Un réflexe simple pour ne plus tomber dans ce piège et maximiser le rendement de vos sessions d’entraînement

La conséquence de tomber souvent dans le réflexe « roh et puis merde » est de se déresponsabiliser de tout. Quand vous commettrez une erreur, si un de vos équipiers a aussi fait l’erreur, vous vous déresponsabiliserez et vous lui collerez tout sur le dos. Quand vous ferez une erreur, vous vous plaindrez que vos équipiers ne sont pas venus vous aider alors que vous étiez au milieu de nul part. Bref, vous l’aurez compris, pour ne plus tomber dans ce piège, vous allez devoir prendre vos responsabilités.

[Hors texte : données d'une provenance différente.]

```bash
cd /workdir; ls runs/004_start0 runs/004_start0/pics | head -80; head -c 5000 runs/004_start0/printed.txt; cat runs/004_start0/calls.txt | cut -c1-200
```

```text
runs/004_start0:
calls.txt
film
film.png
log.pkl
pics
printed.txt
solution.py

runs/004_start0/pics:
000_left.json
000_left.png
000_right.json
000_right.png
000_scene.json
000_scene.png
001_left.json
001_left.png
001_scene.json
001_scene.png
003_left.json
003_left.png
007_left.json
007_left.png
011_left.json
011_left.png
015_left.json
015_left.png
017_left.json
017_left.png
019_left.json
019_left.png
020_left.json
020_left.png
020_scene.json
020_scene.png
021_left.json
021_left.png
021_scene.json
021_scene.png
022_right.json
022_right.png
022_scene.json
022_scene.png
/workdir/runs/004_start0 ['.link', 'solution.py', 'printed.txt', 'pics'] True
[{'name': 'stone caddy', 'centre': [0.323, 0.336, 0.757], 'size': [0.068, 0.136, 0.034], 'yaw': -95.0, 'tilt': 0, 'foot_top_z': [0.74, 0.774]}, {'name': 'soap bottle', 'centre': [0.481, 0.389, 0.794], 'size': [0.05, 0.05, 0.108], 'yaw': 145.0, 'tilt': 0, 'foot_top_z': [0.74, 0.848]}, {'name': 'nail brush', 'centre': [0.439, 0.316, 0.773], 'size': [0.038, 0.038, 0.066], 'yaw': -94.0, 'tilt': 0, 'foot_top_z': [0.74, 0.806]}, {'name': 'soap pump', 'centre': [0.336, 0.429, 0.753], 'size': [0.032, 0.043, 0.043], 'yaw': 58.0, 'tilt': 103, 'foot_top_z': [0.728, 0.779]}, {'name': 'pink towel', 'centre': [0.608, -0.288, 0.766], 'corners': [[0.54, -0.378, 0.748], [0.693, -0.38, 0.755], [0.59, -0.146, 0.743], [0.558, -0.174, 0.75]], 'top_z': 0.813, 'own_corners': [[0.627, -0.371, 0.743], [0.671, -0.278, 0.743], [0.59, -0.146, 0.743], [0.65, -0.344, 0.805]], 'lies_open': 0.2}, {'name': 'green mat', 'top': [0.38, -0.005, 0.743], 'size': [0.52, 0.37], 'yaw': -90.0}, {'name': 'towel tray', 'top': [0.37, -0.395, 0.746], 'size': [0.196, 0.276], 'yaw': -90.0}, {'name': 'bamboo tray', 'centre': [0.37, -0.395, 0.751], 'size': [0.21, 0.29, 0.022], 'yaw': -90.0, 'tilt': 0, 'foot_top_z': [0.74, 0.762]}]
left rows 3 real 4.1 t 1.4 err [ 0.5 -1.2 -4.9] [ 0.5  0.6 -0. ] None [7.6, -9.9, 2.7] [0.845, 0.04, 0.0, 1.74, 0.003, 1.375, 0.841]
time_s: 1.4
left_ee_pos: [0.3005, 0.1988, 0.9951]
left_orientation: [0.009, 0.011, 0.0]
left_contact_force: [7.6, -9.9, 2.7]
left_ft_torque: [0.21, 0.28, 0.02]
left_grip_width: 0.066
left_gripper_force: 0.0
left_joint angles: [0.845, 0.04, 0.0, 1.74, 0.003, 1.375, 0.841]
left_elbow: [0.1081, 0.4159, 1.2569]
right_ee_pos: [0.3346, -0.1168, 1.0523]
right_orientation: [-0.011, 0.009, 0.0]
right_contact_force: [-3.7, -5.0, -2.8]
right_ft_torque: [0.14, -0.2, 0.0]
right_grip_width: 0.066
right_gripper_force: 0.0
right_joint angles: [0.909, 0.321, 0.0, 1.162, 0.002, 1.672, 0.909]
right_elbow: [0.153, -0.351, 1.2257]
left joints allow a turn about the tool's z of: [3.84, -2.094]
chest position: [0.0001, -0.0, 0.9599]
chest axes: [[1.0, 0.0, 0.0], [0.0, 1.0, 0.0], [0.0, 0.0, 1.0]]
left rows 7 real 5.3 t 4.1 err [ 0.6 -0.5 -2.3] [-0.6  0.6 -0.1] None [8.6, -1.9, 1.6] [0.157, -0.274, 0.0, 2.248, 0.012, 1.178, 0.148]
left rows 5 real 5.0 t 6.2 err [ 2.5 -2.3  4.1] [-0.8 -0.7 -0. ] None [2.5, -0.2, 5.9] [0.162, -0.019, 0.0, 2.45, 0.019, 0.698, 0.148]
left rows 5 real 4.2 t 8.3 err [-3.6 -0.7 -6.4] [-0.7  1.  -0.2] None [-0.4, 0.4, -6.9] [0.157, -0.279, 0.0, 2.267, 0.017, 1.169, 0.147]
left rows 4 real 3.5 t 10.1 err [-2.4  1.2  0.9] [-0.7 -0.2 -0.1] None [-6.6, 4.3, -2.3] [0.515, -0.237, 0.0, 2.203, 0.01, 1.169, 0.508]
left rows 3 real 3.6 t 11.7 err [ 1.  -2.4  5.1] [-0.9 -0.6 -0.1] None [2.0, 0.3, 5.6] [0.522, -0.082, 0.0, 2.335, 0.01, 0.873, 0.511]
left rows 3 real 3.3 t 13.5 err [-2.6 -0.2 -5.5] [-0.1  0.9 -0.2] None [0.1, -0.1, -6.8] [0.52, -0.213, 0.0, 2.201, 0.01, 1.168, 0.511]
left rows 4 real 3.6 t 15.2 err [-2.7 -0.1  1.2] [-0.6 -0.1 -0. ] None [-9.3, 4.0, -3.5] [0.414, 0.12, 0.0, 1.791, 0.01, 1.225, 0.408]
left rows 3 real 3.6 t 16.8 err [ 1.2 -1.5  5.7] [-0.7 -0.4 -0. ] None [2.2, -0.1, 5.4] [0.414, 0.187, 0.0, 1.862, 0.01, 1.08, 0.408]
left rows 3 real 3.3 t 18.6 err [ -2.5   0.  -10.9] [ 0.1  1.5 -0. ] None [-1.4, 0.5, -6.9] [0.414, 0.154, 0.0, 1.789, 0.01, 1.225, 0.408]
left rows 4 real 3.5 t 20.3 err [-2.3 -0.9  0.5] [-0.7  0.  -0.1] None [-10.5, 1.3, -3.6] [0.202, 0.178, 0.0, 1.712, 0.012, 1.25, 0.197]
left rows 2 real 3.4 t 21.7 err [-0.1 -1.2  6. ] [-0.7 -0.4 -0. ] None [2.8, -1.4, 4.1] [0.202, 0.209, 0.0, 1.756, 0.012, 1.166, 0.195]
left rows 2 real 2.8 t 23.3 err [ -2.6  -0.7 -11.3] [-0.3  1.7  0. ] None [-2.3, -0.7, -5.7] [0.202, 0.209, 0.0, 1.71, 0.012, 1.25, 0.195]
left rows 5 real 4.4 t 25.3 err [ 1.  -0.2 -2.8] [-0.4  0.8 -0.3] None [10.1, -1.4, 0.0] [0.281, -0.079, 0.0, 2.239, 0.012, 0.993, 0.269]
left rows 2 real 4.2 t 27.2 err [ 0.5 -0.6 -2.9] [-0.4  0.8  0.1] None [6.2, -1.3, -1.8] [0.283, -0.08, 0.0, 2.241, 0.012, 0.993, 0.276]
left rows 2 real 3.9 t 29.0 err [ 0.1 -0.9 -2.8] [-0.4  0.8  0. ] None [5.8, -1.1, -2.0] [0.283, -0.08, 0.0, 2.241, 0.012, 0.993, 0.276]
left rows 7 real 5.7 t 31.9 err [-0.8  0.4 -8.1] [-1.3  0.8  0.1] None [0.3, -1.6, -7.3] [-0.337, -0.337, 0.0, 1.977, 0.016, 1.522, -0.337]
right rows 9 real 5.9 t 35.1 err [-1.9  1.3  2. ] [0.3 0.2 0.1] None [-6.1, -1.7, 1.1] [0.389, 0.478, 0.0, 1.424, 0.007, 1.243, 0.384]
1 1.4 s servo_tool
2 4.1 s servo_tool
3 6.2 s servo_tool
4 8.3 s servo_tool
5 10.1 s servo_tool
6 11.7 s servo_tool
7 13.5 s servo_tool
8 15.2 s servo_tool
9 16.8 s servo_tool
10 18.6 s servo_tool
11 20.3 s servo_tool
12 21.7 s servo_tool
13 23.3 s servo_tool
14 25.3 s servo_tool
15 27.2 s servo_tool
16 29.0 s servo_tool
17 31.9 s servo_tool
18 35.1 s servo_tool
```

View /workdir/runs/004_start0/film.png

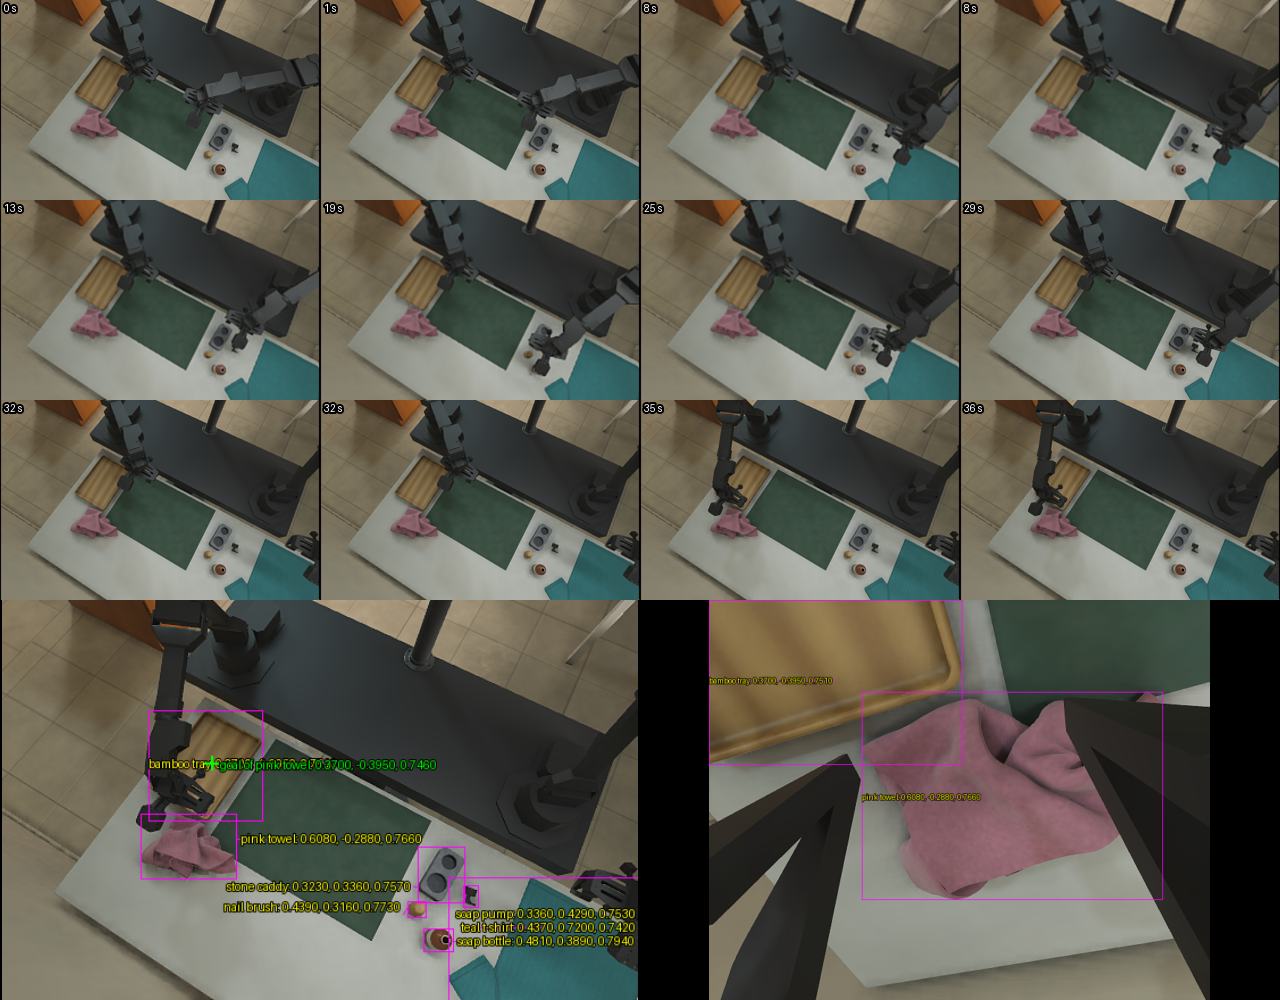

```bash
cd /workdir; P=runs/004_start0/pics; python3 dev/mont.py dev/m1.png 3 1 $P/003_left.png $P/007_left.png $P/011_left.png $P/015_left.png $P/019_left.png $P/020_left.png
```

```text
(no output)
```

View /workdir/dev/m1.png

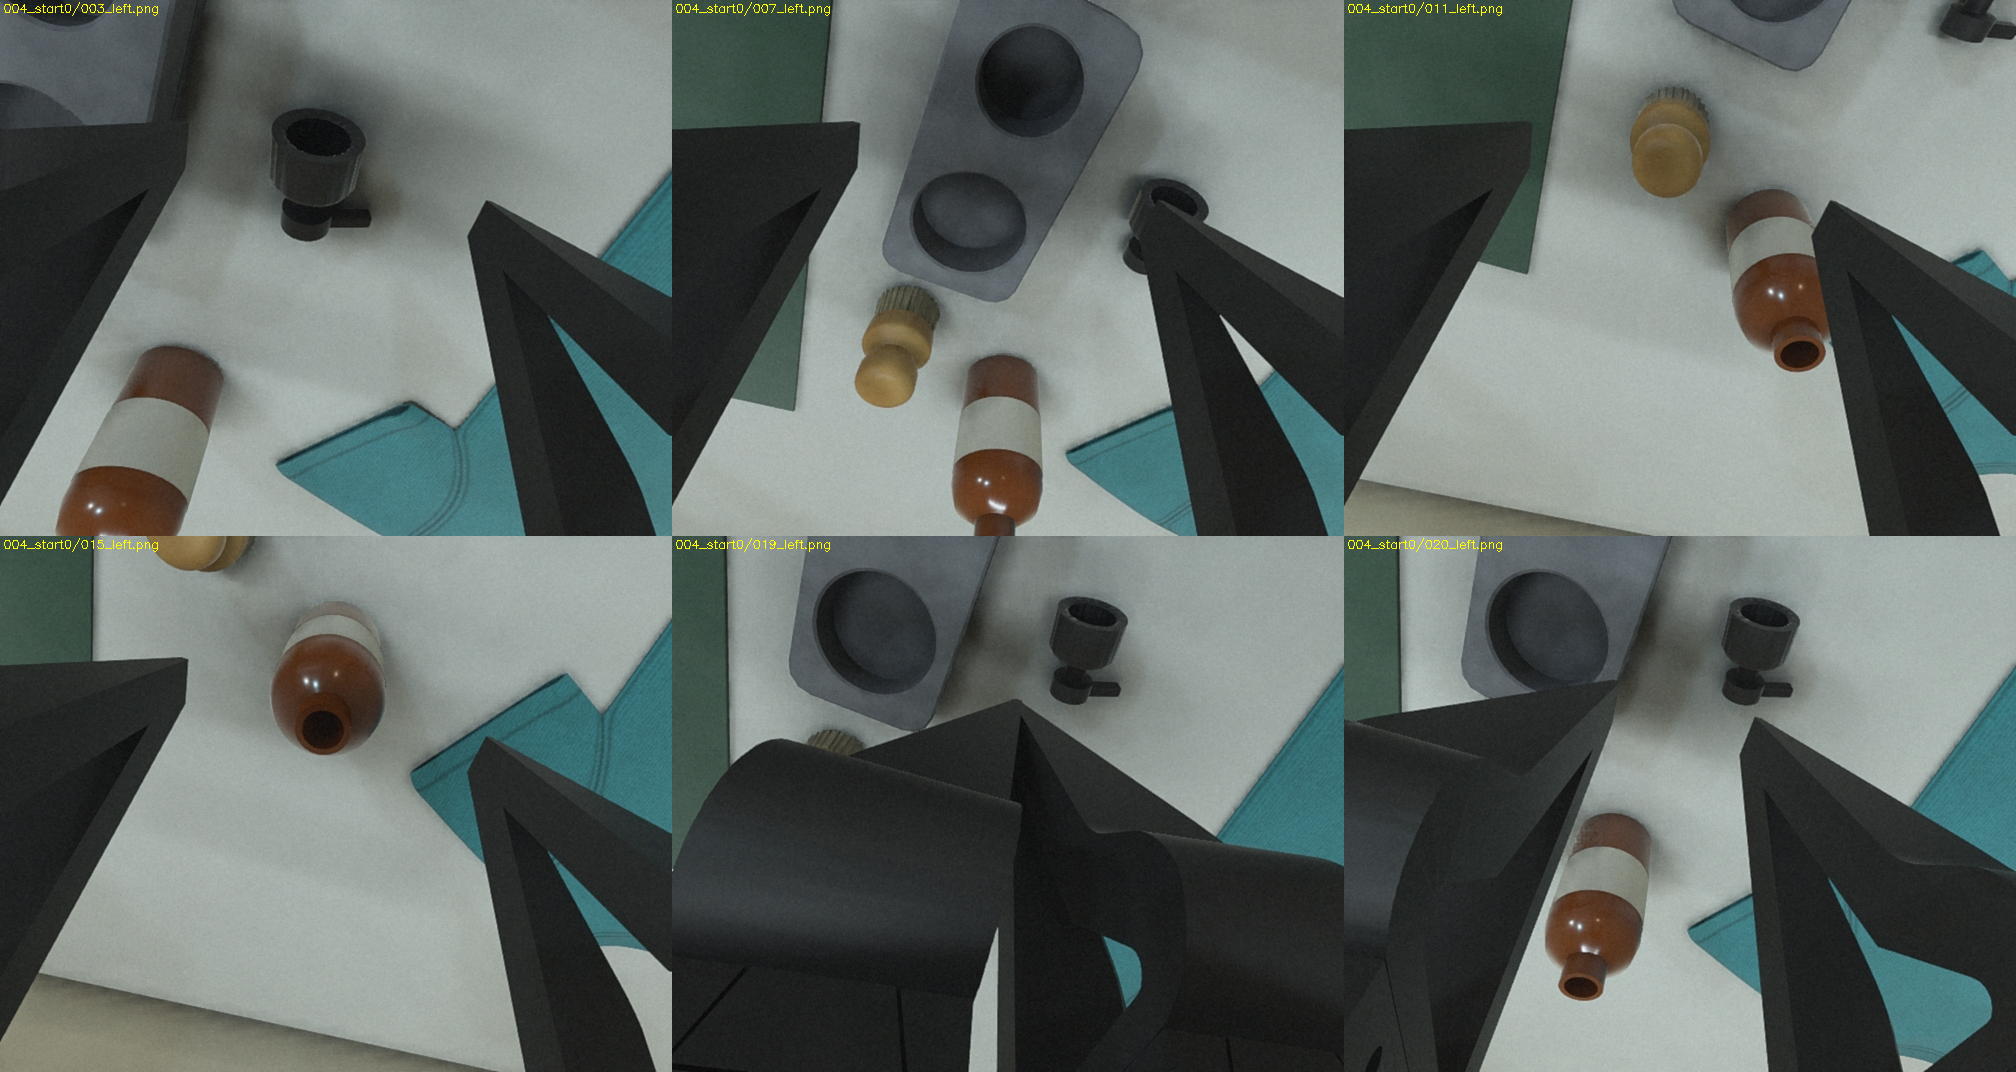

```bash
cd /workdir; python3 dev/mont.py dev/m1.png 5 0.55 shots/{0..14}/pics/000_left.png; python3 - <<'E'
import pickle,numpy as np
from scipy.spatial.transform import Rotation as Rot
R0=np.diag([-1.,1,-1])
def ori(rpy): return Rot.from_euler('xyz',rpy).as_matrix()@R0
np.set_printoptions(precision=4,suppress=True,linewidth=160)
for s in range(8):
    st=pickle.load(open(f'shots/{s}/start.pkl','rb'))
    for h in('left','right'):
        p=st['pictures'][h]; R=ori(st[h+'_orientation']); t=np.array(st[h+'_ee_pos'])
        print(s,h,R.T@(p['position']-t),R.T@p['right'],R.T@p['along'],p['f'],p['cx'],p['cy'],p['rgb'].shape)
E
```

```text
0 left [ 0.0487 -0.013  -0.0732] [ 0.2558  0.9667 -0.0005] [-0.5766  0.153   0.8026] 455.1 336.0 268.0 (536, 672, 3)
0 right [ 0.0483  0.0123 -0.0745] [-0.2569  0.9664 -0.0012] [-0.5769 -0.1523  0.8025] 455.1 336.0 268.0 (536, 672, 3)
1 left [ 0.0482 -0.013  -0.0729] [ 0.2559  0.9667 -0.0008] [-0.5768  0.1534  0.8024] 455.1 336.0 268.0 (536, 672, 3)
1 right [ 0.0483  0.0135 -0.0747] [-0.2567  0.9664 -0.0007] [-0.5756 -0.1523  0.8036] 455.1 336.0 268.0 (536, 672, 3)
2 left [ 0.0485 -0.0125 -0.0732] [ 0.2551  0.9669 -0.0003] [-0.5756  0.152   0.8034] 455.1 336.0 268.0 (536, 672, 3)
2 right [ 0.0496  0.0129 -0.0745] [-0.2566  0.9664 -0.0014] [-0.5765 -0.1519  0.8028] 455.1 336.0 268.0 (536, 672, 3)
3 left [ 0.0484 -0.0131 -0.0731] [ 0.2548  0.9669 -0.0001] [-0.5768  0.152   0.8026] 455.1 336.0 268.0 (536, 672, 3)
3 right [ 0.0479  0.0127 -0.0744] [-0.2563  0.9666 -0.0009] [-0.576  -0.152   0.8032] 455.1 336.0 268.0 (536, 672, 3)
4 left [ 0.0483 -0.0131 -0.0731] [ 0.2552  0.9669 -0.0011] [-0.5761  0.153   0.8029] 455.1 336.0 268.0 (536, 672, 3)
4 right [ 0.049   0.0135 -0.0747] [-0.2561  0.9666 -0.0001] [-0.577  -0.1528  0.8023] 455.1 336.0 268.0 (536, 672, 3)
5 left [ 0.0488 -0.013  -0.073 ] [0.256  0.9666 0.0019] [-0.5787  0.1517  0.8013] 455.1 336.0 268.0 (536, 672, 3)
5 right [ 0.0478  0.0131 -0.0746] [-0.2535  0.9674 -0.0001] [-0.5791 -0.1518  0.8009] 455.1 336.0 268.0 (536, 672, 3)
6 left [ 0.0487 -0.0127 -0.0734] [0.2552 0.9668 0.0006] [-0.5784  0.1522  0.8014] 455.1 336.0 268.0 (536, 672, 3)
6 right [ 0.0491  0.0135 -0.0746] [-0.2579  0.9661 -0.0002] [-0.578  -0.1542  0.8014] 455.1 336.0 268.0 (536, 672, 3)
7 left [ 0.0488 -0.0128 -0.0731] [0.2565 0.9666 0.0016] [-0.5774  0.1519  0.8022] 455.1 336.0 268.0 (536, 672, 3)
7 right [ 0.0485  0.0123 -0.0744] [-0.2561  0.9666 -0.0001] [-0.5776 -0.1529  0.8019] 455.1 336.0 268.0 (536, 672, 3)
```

Pour chaque erreur commise, que vous soyez le principal coupable ou non, que vous soyez le principal responsable ou non, vous réfléchirez à ce que vous pouvez faire de plus plutôt que de trouver un bouc émissaire.

Si vous ne trouvez pas ce que vous auriez pu faire de plus, félicitations, vous êtes la preuve vivante qu’à force de se déresponsabiliser de tout, on n’est même plus capable de réfléchir. Si cette situation ne vous dérange pas plus que cela, continuez de le faire, mais ne vous attendez pas à pouvoir vous améliorer.

Si vous décidez de vous prendre en main et de progresser, posez-vous les questions et réfléchissez y aussi longtemps que nécessaire pour trouver ce que VOUS auriez pu faire de plus.

Défi

A vous de jouer maintenant ! Dans ce défi, vous allez relever tous les commentaires, pensées de votre part qui relève du « roh et puis merde », comptez combien de fois cela vous arrive par session d’entraînement. Comptez aussi le nombre de fois où cela arrive à vos équipiers.